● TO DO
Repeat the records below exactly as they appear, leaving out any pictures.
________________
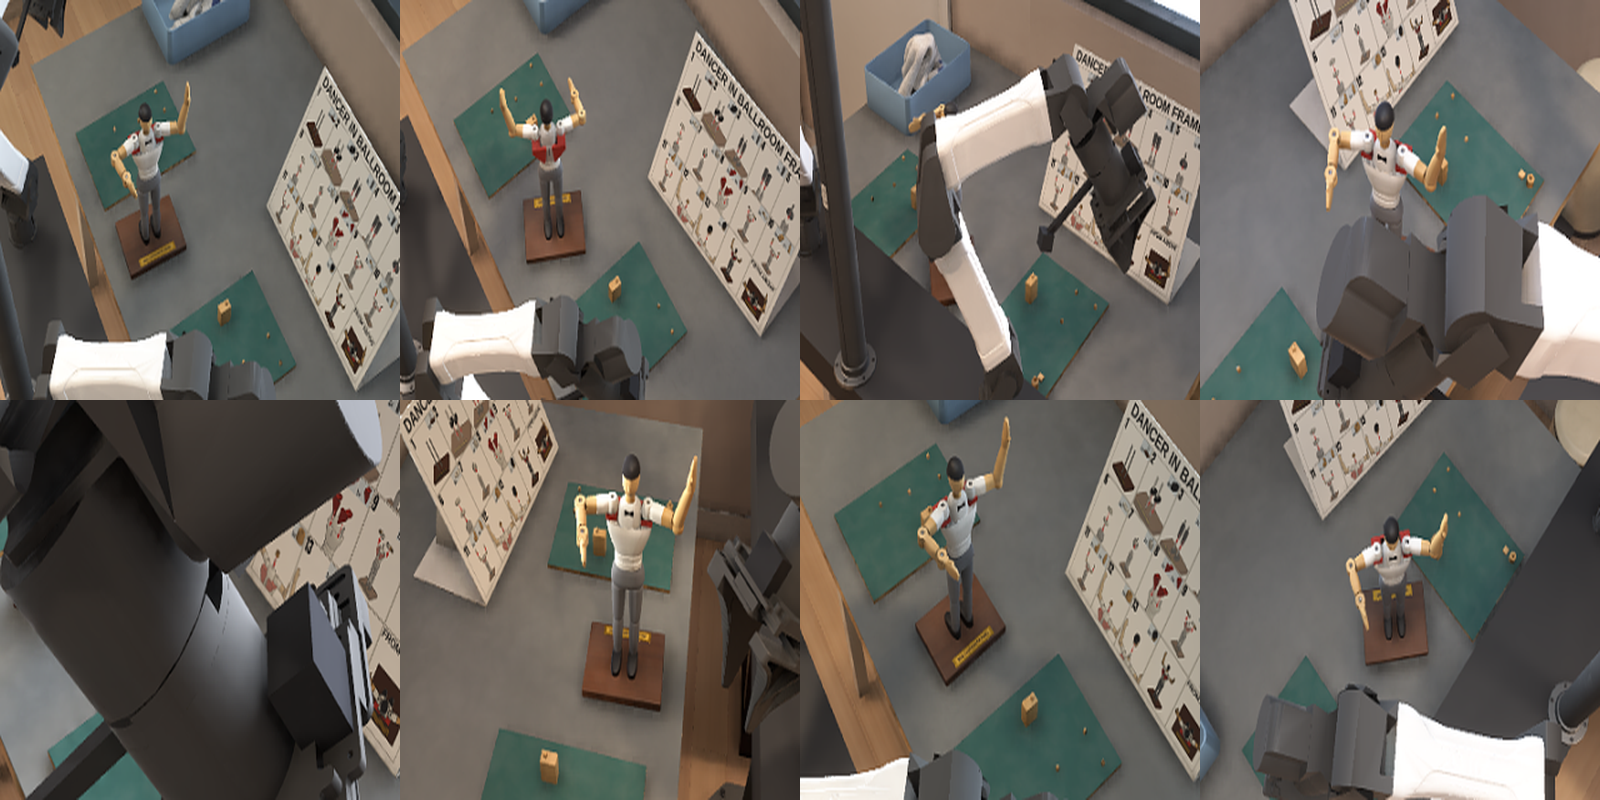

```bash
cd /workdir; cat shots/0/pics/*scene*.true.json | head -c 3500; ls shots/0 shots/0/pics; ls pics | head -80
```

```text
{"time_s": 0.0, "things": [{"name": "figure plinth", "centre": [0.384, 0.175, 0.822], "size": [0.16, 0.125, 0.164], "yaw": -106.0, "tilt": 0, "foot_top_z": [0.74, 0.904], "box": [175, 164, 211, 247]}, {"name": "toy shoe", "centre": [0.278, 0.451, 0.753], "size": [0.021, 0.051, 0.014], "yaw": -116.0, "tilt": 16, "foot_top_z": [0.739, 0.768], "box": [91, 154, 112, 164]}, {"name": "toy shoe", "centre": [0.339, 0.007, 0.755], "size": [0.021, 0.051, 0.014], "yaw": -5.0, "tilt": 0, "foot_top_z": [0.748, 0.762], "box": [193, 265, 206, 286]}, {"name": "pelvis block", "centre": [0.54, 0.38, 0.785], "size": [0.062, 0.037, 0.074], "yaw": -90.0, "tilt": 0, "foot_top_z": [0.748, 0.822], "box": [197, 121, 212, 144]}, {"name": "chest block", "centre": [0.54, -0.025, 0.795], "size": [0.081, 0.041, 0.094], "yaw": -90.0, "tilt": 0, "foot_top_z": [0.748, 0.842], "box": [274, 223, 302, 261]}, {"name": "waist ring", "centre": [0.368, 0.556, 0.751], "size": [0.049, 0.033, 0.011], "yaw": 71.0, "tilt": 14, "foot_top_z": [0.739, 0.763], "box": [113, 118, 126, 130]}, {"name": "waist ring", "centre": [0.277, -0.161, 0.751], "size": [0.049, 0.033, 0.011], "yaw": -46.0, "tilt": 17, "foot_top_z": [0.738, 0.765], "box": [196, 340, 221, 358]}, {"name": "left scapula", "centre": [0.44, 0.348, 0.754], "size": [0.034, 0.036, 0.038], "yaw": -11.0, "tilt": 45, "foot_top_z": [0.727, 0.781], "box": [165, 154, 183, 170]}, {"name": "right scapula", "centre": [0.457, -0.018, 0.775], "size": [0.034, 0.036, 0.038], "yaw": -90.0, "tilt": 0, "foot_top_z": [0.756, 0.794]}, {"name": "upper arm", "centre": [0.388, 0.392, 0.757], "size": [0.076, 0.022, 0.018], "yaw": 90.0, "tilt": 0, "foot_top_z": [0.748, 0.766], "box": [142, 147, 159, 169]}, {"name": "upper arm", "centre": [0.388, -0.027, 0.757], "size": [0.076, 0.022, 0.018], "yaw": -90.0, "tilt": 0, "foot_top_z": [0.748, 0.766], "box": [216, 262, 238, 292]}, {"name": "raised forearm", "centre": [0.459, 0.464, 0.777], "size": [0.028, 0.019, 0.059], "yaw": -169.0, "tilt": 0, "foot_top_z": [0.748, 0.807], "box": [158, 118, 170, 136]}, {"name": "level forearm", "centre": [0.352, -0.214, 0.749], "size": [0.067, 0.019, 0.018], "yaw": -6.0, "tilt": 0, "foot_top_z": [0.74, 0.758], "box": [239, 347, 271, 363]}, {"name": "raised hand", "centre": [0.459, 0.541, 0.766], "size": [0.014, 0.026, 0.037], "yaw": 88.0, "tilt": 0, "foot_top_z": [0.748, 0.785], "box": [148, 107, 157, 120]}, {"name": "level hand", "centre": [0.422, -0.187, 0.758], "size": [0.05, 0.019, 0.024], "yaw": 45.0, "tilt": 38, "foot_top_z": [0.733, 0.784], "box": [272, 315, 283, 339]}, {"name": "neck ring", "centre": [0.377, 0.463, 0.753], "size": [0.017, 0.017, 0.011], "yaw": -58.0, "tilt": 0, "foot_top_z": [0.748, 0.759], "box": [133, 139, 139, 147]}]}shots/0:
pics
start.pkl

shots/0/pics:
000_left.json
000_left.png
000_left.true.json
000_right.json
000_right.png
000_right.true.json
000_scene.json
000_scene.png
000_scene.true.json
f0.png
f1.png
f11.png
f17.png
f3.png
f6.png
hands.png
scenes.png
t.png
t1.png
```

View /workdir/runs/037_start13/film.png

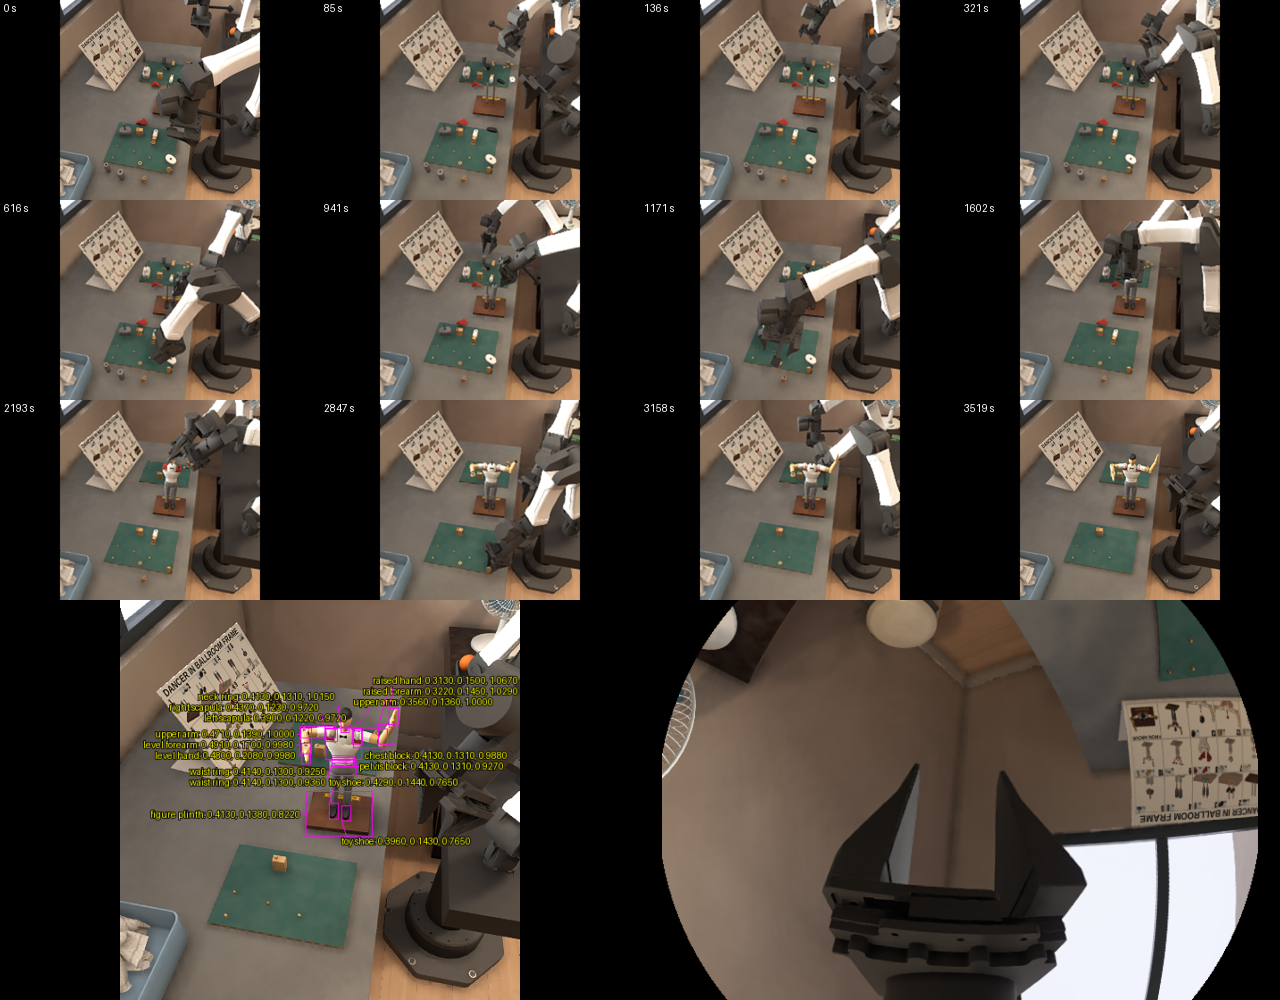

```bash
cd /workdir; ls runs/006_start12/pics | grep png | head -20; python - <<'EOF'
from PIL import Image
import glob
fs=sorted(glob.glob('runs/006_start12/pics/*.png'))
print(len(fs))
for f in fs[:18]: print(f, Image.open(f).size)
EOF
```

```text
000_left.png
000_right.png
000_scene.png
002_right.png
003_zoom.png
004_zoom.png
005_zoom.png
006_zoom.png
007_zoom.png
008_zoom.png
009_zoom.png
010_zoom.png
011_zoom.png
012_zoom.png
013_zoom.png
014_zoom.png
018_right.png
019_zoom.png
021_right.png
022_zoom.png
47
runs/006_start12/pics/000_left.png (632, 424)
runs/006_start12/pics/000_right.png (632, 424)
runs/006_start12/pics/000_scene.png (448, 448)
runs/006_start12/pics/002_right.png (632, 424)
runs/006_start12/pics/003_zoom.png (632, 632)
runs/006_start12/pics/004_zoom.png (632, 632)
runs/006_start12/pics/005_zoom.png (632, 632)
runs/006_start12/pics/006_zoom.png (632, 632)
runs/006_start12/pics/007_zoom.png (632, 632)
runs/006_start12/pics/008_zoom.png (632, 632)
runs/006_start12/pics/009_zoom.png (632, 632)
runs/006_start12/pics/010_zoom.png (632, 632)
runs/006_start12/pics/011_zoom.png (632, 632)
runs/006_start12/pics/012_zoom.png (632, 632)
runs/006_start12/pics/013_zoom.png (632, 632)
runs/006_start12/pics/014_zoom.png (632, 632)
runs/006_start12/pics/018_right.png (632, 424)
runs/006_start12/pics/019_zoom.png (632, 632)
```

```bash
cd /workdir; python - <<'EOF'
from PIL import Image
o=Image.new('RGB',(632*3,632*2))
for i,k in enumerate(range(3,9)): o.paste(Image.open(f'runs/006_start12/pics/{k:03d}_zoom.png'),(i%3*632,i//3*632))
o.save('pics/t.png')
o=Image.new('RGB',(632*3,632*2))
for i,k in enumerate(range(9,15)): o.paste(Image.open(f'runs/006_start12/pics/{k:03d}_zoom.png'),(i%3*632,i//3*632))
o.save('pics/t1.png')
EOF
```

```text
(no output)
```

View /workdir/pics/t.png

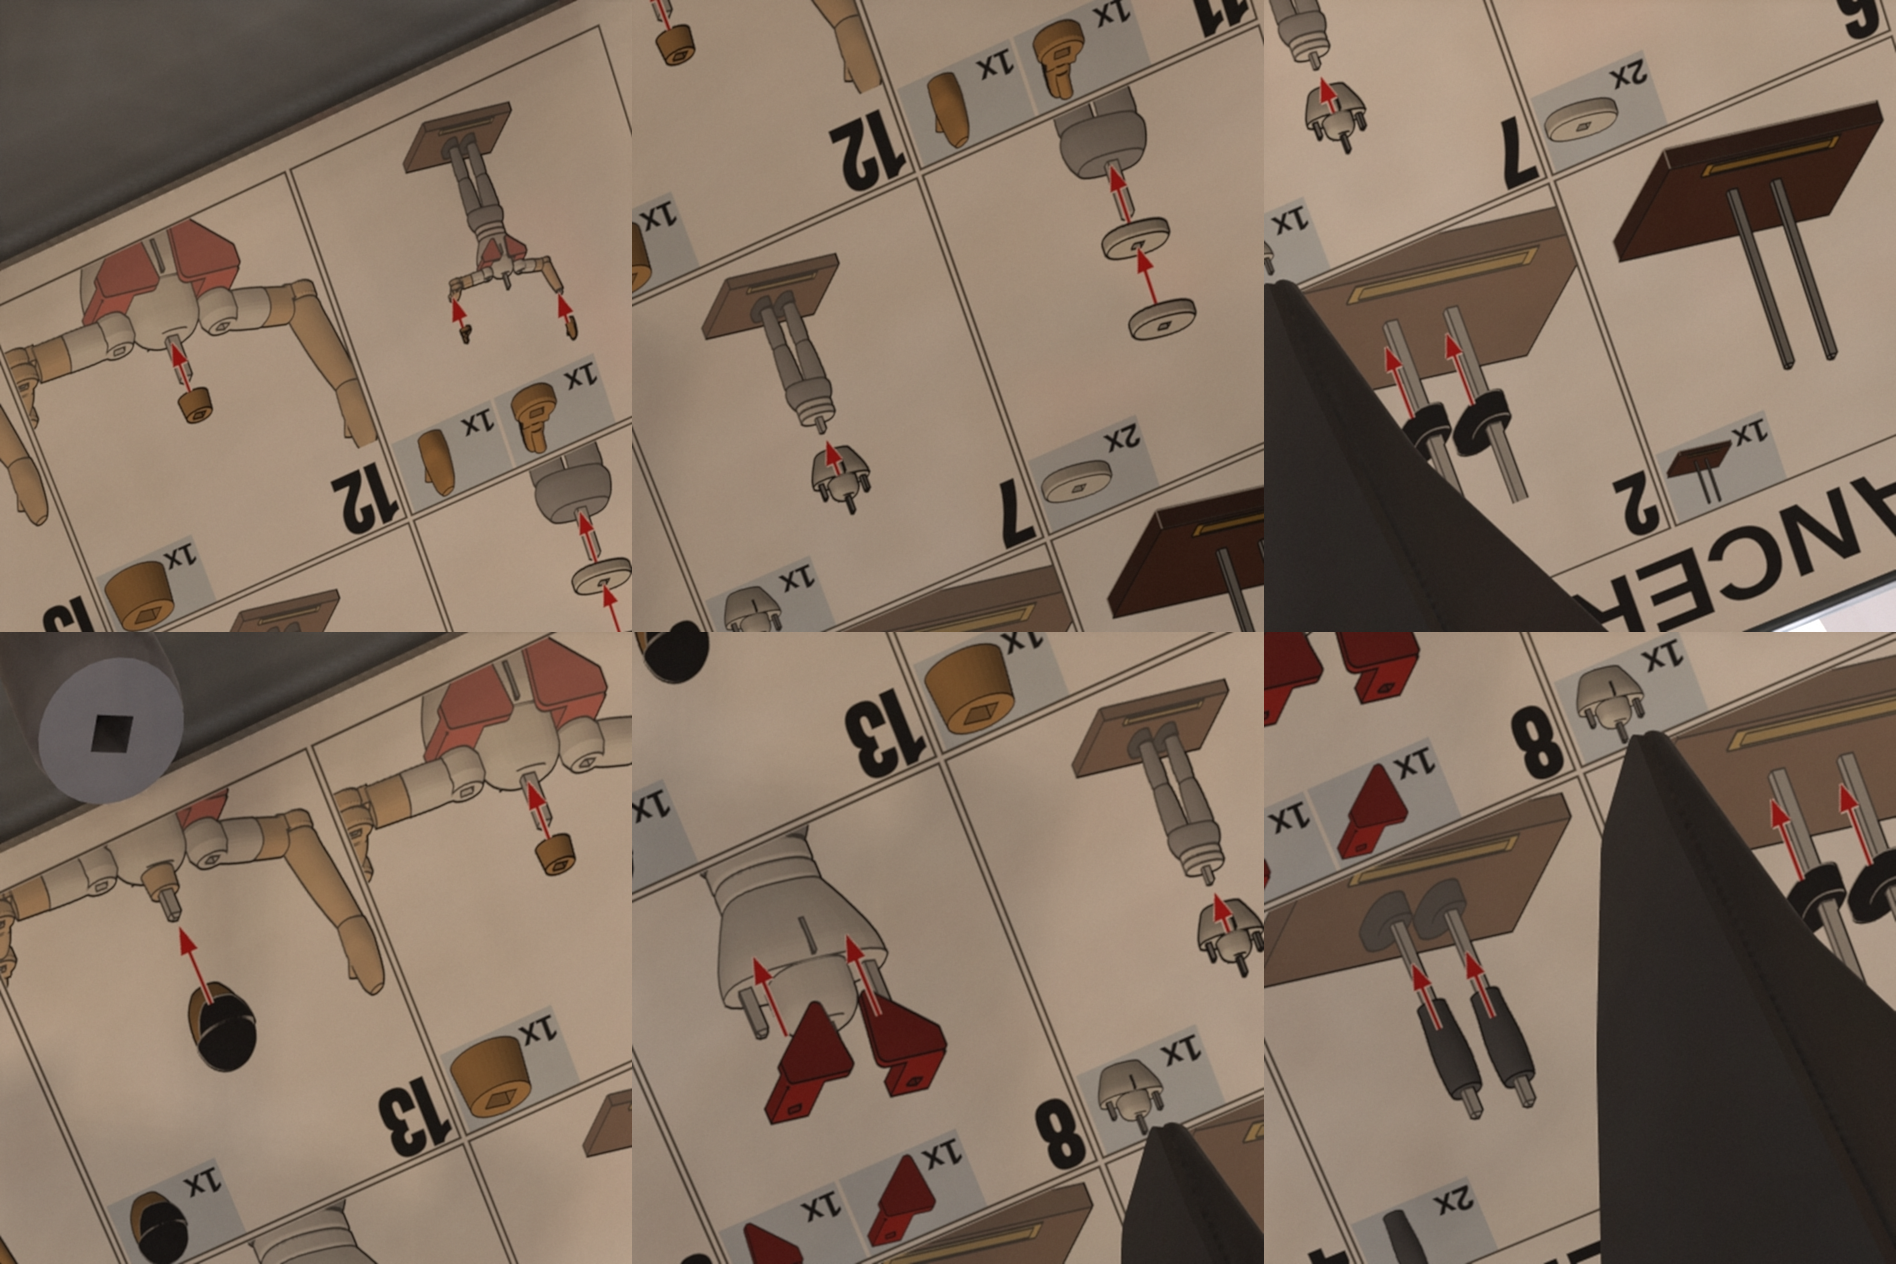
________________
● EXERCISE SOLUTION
```bash
cd /workdir; cat shots/0/pics/*scene*.true.json | head -c 3500; ls shots/0 shots/0/pics; ls pics | head -80
```

```text
{"time_s": 0.0, "things": [{"name": "figure plinth", "centre": [0.384, 0.175, 0.822], "size": [0.16, 0.125, 0.164], "yaw": -106.0, "tilt": 0, "foot_top_z": [0.74, 0.904], "box": [175, 164, 211, 247]}, {"name": "toy shoe", "centre": [0.278, 0.451, 0.753], "size": [0.021, 0.051, 0.014], "yaw": -116.0, "tilt": 16, "foot_top_z": [0.739, 0.768], "box": [91, 154, 112, 164]}, {"name": "toy shoe", "centre": [0.339, 0.007, 0.755], "size": [0.021, 0.051, 0.014], "yaw": -5.0, "tilt": 0, "foot_top_z": [0.748, 0.762], "box": [193, 265, 206, 286]}, {"name": "pelvis block", "centre": [0.54, 0.38, 0.785], "size": [0.062, 0.037, 0.074], "yaw": -90.0, "tilt": 0, "foot_top_z": [0.748, 0.822], "box": [197, 121, 212, 144]}, {"name": "chest block", "centre": [0.54, -0.025, 0.795], "size": [0.081, 0.041, 0.094], "yaw": -90.0, "tilt": 0, "foot_top_z": [0.748, 0.842], "box": [274, 223, 302, 261]}, {"name": "waist ring", "centre": [0.368, 0.556, 0.751], "size": [0.049, 0.033, 0.011], "yaw": 71.0, "tilt": 14, "foot_top_z": [0.739, 0.763], "box": [113, 118, 126, 130]}, {"name": "waist ring", "centre": [0.277, -0.161, 0.751], "size": [0.049, 0.033, 0.011], "yaw": -46.0, "tilt": 17, "foot_top_z": [0.738, 0.765], "box": [196, 340, 221, 358]}, {"name": "left scapula", "centre": [0.44, 0.348, 0.754], "size": [0.034, 0.036, 0.038], "yaw": -11.0, "tilt": 45, "foot_top_z": [0.727, 0.781], "box": [165, 154, 183, 170]}, {"name": "right scapula", "centre": [0.457, -0.018, 0.775], "size": [0.034, 0.036, 0.038], "yaw": -90.0, "tilt": 0, "foot_top_z": [0.756, 0.794]}, {"name": "upper arm", "centre": [0.388, 0.392, 0.757], "size": [0.076, 0.022, 0.018], "yaw": 90.0, "tilt": 0, "foot_top_z": [0.748, 0.766], "box": [142, 147, 159, 169]}, {"name": "upper arm", "centre": [0.388, -0.027, 0.757], "size": [0.076, 0.022, 0.018], "yaw": -90.0, "tilt": 0, "foot_top_z": [0.748, 0.766], "box": [216, 262, 238, 292]}, {"name": "raised forearm", "centre": [0.459, 0.464, 0.777], "size": [0.028, 0.019, 0.059], "yaw": -169.0, "tilt": 0, "foot_top_z": [0.748, 0.807], "box": [158, 118, 170, 136]}, {"name": "level forearm", "centre": [0.352, -0.214, 0.749], "size": [0.067, 0.019, 0.018], "yaw": -6.0, "tilt": 0, "foot_top_z": [0.74, 0.758], "box": [239, 347, 271, 363]}, {"name": "raised hand", "centre": [0.459, 0.541, 0.766], "size": [0.014, 0.026, 0.037], "yaw": 88.0, "tilt": 0, "foot_top_z": [0.748, 0.785], "box": [148, 107, 157, 120]}, {"name": "level hand", "centre": [0.422, -0.187, 0.758], "size": [0.05, 0.019, 0.024], "yaw": 45.0, "tilt": 38, "foot_top_z": [0.733, 0.784], "box": [272, 315, 283, 339]}, {"name": "neck ring", "centre": [0.377, 0.463, 0.753], "size": [0.017, 0.017, 0.011], "yaw": -58.0, "tilt": 0, "foot_top_z": [0.748, 0.759], "box": [133, 139, 139, 147]}]}shots/0:
pics
start.pkl

shots/0/pics:
000_left.json
000_left.png
000_left.true.json
000_right.json
000_right.png
000_right.true.json
000_scene.json
000_scene.png
000_scene.true.json
f0.png
f1.png
f11.png
f17.png
f3.png
f6.png
hands.png
scenes.png
t.png
t1.png
```

View /workdir/runs/037_start13/film.png


```bash
cd /workdir; ls runs/006_start12/pics | grep png | head -20; python - <<'EOF'
from PIL import Image
import glob
fs=sorted(glob.glob('runs/006_start12/pics/*.png'))
print(len(fs))
for f in fs[:18]: print(f, Image.open(f).size)
EOF
```

```text
000_left.png
000_right.png
000_scene.png
002_right.png
003_zoom.png
004_zoom.png
005_zoom.png
006_zoom.png
007_zoom.png
008_zoom.png
009_zoom.png
010_zoom.png
011_zoom.png
012_zoom.png
013_zoom.png
014_zoom.png
018_right.png
019_zoom.png
021_right.png
022_zoom.png
47
runs/006_start12/pics/000_left.png (632, 424)
runs/006_start12/pics/000_right.png (632, 424)
runs/006_start12/pics/000_scene.png (448, 448)
runs/006_start12/pics/002_right.png (632, 424)
runs/006_start12/pics/003_zoom.png (632, 632)
runs/006_start12/pics/004_zoom.png (632, 632)
runs/006_start12/pics/005_zoom.png (632, 632)
runs/006_start12/pics/006_zoom.png (632, 632)
runs/006_start12/pics/007_zoom.png (632, 632)
runs/006_start12/pics/008_zoom.png (632, 632)
runs/006_start12/pics/009_zoom.png (632, 632)
runs/006_start12/pics/010_zoom.png (632, 632)
runs/006_start12/pics/011_zoom.png (632, 632)
runs/006_start12/pics/012_zoom.png (632, 632)
runs/006_start12/pics/013_zoom.png (632, 632)
runs/006_start12/pics/014_zoom.png (632, 632)
runs/006_start12/pics/018_right.png (632, 424)
runs/006_start12/pics/019_zoom.png (632, 632)
```

```bash
cd /workdir; python - <<'EOF'
from PIL import Image
o=Image.new('RGB',(632*3,632*2))
for i,k in enumerate(range(3,9)): o.paste(Image.open(f'runs/006_start12/pics/{k:03d}_zoom.png'),(i%3*632,i//3*632))
o.save('pics/t.png')
o=Image.new('RGB',(632*3,632*2))
for i,k in enumerate(range(9,15)): o.paste(Image.open(f'runs/006_start12/pics/{k:03d}_zoom.png'),(i%3*632,i//3*632))
o.save('pics/t1.png')
EOF
```

```text
(no output)
```

View /workdir/pics/t.png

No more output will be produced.